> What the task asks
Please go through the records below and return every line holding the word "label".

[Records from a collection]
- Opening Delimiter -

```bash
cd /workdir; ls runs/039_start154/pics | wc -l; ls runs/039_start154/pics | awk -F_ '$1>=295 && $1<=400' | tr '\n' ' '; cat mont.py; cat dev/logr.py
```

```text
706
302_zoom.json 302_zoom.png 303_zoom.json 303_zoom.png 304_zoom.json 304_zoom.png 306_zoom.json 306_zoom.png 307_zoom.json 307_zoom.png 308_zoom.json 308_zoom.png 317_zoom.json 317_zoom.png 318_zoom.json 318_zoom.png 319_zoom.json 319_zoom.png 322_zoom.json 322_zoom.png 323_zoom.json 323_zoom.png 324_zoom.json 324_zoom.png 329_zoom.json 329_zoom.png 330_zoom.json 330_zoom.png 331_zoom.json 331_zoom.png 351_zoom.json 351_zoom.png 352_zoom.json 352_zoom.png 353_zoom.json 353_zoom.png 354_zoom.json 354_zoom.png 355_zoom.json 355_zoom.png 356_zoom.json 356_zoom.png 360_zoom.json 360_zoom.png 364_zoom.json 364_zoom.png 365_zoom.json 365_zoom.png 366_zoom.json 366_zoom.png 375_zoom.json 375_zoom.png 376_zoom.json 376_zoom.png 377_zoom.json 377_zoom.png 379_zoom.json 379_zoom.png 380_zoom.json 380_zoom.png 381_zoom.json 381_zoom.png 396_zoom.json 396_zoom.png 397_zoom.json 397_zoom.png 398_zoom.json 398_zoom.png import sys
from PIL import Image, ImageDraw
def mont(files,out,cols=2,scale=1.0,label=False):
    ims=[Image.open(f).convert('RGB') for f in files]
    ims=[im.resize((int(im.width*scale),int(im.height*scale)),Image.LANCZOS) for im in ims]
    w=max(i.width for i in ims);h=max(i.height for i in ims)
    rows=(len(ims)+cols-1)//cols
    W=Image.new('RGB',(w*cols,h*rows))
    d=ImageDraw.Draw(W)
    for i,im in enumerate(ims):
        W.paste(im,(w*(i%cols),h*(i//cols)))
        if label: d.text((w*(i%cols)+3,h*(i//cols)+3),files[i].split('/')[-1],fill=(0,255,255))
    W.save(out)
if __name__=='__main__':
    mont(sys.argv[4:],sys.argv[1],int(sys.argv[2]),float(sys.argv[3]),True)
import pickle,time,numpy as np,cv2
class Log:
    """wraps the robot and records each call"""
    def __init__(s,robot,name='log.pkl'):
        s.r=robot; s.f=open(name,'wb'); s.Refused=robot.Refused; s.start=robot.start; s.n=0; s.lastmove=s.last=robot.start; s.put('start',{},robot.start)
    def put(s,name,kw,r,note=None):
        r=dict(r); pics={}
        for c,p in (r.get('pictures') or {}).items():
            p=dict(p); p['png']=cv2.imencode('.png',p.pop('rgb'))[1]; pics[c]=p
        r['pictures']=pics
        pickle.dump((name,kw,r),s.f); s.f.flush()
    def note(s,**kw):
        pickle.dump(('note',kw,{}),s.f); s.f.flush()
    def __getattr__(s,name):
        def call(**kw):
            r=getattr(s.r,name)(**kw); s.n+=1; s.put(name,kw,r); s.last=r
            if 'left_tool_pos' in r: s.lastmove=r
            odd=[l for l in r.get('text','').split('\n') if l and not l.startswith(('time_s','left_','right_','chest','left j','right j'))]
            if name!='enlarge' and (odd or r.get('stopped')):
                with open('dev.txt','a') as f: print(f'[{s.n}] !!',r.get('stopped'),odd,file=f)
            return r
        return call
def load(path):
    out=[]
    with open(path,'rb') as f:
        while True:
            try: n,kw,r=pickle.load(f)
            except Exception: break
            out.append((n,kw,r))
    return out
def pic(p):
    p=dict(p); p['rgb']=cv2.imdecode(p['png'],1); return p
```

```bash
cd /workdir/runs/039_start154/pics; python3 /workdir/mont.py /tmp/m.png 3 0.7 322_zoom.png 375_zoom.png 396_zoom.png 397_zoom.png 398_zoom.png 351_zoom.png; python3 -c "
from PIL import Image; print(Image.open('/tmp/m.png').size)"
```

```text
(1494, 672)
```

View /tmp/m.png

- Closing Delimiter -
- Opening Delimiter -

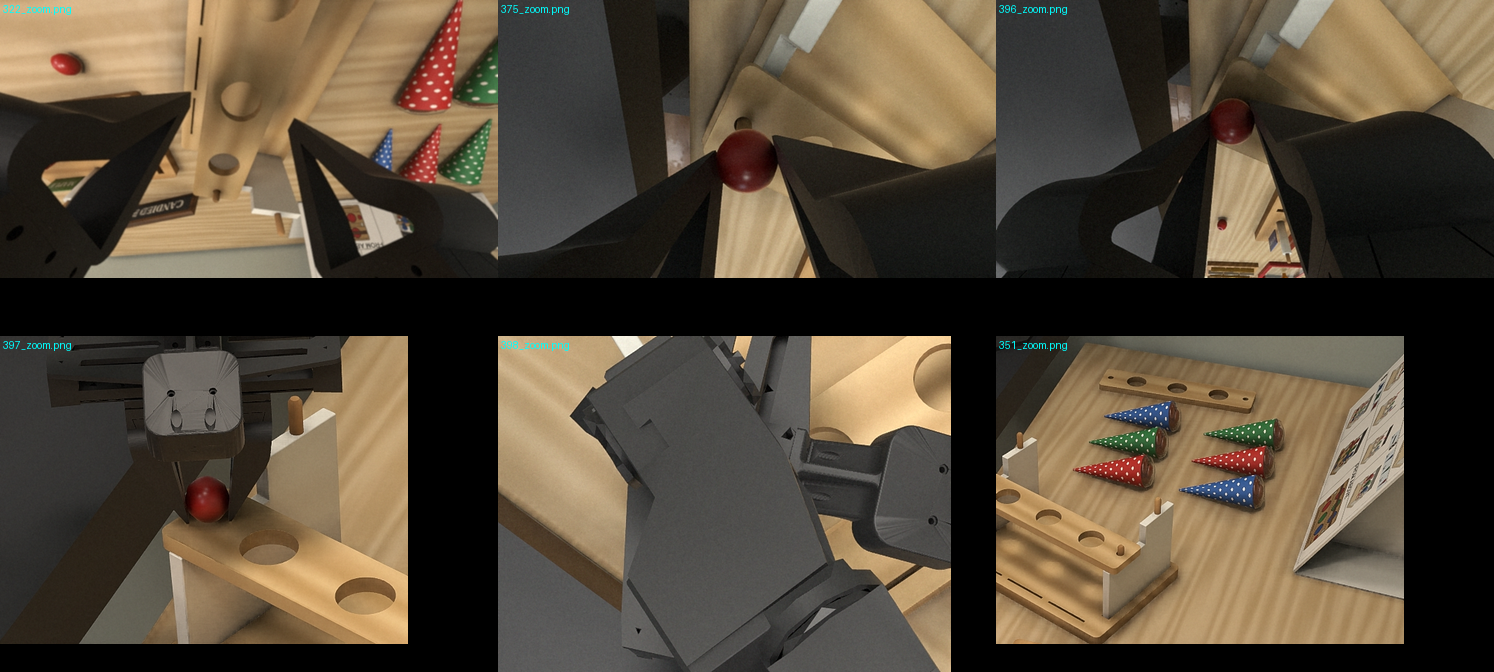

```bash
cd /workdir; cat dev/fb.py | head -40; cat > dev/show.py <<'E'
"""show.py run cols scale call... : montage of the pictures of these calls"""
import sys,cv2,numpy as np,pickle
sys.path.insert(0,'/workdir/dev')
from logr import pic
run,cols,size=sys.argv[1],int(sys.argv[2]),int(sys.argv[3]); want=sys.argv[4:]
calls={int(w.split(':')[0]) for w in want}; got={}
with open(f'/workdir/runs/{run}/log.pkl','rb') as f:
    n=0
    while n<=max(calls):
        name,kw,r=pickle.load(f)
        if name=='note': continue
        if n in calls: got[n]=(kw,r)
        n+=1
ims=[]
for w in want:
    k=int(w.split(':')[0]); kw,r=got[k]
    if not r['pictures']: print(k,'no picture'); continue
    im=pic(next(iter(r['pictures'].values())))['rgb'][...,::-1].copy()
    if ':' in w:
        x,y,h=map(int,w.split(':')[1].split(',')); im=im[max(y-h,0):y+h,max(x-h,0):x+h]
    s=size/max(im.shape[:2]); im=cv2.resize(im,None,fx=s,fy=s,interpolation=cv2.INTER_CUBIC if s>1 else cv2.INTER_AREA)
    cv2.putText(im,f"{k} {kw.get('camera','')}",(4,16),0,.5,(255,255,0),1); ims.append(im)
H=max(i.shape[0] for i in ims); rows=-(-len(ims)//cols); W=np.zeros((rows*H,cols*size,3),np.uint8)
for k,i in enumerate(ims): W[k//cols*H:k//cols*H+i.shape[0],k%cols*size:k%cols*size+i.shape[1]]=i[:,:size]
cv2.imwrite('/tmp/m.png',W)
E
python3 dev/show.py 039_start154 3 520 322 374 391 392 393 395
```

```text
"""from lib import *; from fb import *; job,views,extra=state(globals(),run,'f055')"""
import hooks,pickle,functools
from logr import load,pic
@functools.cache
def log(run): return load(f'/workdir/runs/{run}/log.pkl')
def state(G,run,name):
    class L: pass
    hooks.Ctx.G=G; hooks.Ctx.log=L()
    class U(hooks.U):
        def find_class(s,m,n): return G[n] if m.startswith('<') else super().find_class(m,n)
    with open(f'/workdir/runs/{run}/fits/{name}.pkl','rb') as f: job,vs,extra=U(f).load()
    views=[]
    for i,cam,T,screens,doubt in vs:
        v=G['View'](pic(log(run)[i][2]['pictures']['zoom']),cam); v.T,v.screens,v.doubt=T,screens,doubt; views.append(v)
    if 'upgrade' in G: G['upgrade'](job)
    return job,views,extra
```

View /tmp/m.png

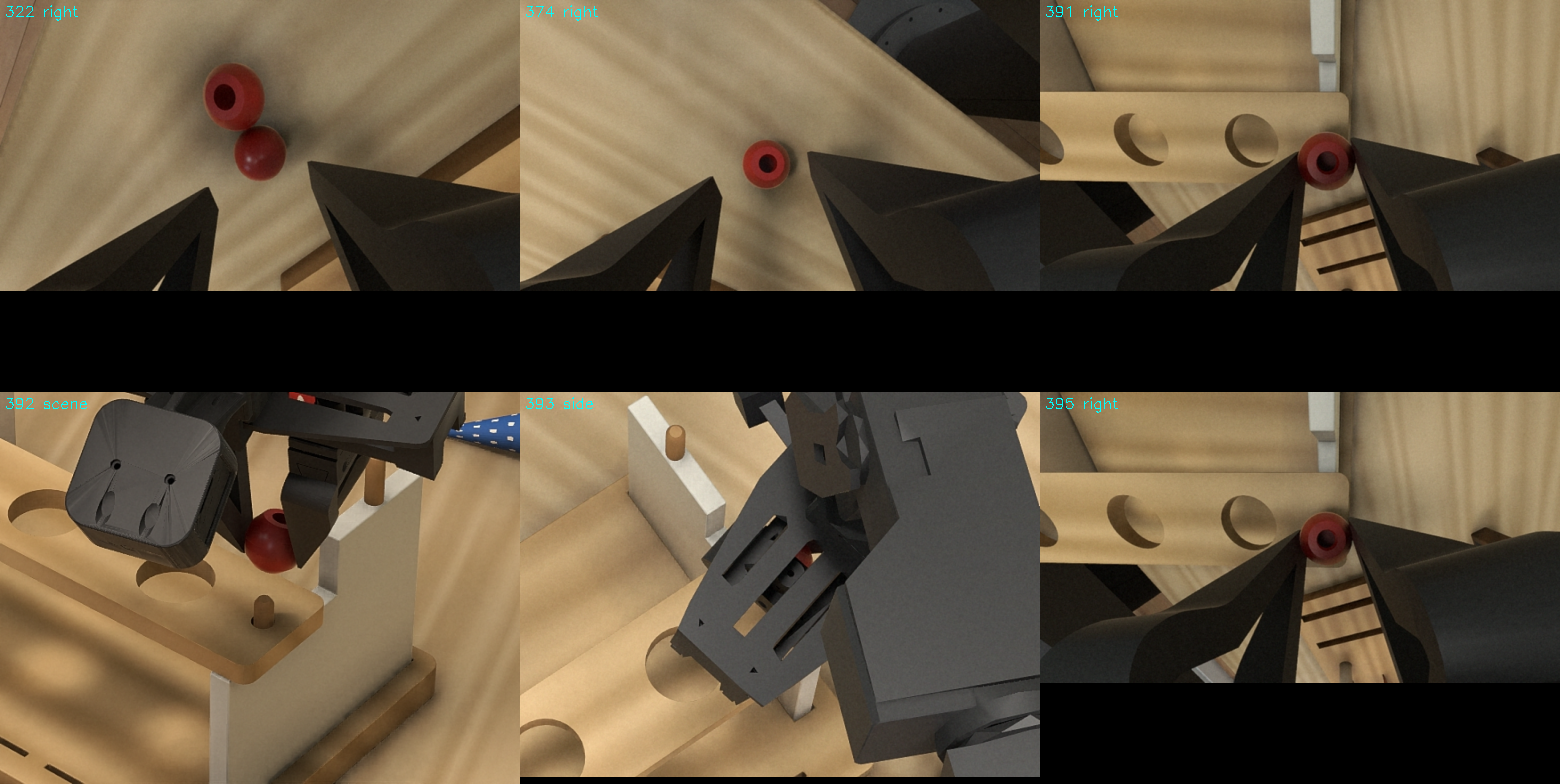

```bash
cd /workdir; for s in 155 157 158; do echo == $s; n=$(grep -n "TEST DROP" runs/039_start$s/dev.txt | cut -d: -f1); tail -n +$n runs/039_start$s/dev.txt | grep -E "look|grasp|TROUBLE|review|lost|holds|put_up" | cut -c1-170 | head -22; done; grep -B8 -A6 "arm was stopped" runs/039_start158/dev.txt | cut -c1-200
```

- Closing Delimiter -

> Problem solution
def mont(files,out,cols=2,scale=1.0,label=False):
        if label: d.text((w*(i%cols)+3,h*(i//cols)+3),files[i].split('/')[-1],fill=(0,255,255))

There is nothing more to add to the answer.